Friday, January 15, 2010

GOING TO THE DOGS (a study in translation of poetry)

From time to time I suddenly remember that I love poetry. 

I was inspired to translate this little poem by the parallel discussion of free verse on Languagehat and AVVA. Blog authors were asking, in a puzzled way, why is it that while most of the West writes poetry largely in free verse Russia continues (mostly) to rhyme her poems.

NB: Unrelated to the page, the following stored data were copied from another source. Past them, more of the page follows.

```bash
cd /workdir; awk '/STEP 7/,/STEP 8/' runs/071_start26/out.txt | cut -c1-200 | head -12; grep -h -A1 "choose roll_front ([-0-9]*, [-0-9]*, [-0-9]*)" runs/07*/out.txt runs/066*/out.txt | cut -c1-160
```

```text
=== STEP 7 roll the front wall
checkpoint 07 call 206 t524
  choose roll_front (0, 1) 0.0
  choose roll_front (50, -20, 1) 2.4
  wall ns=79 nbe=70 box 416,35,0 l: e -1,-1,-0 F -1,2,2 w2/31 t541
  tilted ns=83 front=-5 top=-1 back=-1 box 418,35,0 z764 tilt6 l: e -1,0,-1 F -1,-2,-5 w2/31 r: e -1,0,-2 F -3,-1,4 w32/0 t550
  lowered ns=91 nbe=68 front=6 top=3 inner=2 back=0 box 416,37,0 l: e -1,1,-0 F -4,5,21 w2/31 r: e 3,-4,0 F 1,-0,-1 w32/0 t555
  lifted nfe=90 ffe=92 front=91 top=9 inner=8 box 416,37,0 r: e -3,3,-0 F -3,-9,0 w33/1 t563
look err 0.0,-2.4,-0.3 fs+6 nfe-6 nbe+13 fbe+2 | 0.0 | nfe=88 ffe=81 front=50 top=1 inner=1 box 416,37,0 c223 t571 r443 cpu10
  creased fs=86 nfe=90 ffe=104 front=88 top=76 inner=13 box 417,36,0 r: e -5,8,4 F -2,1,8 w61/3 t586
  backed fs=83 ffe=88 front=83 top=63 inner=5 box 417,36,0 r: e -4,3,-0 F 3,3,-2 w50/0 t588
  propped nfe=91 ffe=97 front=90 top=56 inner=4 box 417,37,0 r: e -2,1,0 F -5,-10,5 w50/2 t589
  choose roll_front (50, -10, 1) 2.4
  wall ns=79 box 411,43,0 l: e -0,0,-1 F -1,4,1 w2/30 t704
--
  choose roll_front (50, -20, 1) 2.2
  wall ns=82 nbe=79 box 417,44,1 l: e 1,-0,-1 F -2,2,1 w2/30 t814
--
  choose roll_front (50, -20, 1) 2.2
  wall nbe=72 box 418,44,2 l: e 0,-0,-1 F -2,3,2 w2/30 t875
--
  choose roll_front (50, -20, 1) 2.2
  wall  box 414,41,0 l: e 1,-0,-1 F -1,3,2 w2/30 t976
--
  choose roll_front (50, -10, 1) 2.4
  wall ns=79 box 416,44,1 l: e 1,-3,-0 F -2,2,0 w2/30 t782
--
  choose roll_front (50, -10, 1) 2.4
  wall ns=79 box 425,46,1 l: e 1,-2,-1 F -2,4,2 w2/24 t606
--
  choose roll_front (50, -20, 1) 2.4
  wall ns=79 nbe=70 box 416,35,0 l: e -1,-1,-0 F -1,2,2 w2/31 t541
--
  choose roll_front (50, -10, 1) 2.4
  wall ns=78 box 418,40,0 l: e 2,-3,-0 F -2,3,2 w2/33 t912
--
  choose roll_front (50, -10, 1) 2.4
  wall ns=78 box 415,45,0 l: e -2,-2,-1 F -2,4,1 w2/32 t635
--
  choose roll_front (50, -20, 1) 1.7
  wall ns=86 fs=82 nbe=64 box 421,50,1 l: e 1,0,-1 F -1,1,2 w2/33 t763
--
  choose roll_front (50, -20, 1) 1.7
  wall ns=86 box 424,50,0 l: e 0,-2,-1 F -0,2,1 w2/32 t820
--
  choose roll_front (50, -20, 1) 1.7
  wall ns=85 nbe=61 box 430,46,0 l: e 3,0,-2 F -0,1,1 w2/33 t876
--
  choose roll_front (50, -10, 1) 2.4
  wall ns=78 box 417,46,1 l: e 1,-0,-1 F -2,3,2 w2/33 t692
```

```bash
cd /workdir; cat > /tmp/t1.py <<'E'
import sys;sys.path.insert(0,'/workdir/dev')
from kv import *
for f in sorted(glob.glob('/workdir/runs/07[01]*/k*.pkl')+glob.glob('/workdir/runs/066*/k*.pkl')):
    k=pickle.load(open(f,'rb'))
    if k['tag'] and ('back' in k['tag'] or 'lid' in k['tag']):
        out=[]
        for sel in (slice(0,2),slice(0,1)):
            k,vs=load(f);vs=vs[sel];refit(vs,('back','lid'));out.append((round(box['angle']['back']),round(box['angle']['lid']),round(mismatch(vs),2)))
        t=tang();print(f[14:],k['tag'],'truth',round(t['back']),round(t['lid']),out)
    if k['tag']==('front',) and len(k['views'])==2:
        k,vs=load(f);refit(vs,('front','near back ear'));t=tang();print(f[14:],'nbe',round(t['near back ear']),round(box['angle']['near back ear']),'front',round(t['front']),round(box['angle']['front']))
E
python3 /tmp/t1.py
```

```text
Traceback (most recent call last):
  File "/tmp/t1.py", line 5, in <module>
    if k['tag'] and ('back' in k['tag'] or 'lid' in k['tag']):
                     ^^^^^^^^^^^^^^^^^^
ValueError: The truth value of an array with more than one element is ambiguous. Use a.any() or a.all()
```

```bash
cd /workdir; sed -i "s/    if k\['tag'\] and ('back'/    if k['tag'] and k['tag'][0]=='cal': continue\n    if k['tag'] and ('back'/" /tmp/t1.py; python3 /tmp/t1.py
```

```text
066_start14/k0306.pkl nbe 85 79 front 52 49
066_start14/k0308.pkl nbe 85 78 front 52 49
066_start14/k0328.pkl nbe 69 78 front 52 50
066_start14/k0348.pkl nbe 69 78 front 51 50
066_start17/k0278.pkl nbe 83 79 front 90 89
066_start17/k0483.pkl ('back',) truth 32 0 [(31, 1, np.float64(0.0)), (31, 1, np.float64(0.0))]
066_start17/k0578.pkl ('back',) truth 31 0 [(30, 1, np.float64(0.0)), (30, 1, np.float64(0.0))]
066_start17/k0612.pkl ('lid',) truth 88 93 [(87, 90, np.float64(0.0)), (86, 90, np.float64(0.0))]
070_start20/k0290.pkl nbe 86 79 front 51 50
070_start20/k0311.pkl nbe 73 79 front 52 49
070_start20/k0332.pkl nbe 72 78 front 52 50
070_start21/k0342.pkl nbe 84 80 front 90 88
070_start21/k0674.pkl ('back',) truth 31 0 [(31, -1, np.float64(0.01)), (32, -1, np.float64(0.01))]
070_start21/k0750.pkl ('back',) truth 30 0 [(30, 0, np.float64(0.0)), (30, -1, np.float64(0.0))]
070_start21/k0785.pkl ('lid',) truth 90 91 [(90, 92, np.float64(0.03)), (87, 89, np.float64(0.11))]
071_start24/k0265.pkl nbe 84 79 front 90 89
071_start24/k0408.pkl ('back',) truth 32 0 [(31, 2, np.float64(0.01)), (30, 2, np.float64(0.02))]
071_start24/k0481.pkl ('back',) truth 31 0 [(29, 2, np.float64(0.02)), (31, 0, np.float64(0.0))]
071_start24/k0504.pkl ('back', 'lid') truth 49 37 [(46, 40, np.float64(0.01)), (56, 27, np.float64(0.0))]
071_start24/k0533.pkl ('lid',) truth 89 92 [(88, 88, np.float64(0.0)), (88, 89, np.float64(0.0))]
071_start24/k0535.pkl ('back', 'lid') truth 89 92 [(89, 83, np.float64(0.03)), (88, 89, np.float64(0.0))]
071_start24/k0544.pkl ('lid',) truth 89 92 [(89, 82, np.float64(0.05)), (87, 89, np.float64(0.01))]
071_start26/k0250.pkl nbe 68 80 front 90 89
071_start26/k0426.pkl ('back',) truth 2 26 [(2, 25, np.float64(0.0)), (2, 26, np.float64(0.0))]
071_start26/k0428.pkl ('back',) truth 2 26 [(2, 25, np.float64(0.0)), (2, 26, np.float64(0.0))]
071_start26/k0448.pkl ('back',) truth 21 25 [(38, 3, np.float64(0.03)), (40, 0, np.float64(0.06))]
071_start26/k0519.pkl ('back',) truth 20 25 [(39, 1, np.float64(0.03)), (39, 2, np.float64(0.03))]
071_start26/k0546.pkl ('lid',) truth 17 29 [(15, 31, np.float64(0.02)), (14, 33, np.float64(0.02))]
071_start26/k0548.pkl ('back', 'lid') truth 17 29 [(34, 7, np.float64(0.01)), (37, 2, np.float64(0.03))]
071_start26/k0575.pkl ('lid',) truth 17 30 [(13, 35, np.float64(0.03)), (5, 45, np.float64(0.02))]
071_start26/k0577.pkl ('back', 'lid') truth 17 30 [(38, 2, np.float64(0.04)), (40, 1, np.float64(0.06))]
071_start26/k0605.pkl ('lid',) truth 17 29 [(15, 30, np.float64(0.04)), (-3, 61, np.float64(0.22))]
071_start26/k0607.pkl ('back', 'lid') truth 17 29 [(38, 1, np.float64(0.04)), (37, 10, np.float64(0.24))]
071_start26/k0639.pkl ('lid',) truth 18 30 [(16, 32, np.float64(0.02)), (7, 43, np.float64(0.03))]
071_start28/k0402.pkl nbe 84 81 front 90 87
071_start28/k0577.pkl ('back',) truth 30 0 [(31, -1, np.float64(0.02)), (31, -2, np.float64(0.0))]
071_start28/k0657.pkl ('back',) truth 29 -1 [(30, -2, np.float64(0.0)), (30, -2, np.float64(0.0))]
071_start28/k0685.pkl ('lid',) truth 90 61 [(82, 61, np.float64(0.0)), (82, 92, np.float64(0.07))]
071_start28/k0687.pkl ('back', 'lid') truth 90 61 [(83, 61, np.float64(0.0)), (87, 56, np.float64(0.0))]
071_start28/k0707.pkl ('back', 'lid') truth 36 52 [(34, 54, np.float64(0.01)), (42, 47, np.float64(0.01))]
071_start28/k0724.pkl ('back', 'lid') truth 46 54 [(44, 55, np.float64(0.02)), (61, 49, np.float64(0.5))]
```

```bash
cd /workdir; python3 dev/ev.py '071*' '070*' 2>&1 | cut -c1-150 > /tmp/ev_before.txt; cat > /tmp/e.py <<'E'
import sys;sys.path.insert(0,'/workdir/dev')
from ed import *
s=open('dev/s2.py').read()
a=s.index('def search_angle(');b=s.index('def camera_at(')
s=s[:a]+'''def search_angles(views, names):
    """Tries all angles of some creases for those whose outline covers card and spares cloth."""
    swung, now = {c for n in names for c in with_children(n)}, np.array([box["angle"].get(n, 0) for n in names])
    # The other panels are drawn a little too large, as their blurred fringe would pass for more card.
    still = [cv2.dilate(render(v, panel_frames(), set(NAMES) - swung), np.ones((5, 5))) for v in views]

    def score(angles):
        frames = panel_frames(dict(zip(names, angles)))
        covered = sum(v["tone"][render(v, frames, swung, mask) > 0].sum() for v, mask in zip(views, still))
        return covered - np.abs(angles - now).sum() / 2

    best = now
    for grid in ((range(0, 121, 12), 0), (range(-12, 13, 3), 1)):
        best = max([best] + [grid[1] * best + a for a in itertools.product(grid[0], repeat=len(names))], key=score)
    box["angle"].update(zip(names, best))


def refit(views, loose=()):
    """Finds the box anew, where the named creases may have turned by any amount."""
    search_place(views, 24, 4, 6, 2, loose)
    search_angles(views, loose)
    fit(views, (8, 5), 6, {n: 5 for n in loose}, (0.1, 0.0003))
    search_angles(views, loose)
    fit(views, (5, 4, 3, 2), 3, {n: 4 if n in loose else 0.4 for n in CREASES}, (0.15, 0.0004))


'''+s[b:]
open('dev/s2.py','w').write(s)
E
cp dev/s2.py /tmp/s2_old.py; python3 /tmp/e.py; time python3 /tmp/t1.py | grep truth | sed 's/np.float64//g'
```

This poem is from 'The Funny Side. 101 Humorous Poems', compiled and with contributions by Wendy Cope. It is very obviously with rhymes. To read my translation please go to Tetradki in Russian. I've substituted the granddads in the original with my own granddads in the translation.



GOING TO THE DOGS

My granddad, viewing earth's worn cogs,
Said things were going to the dogs;
His granddad in his house of logs,
Said things were going to the dogs;
His granddad in the Flemish bogs.
Said things were going to the dogs;
His granddad in his old skin togs,
Said things were going to the dogs;
There's one thing that I have to state –
The dogs have had a good long wait.

(Anon.)



By the way, in case you think that all verse without rhyme is free verse (vers libre), it is not so, there is also blank verse, beloved of Shakespeare and Pushkin.

And an impressive list of modern Russian poets writing in vers libre is here.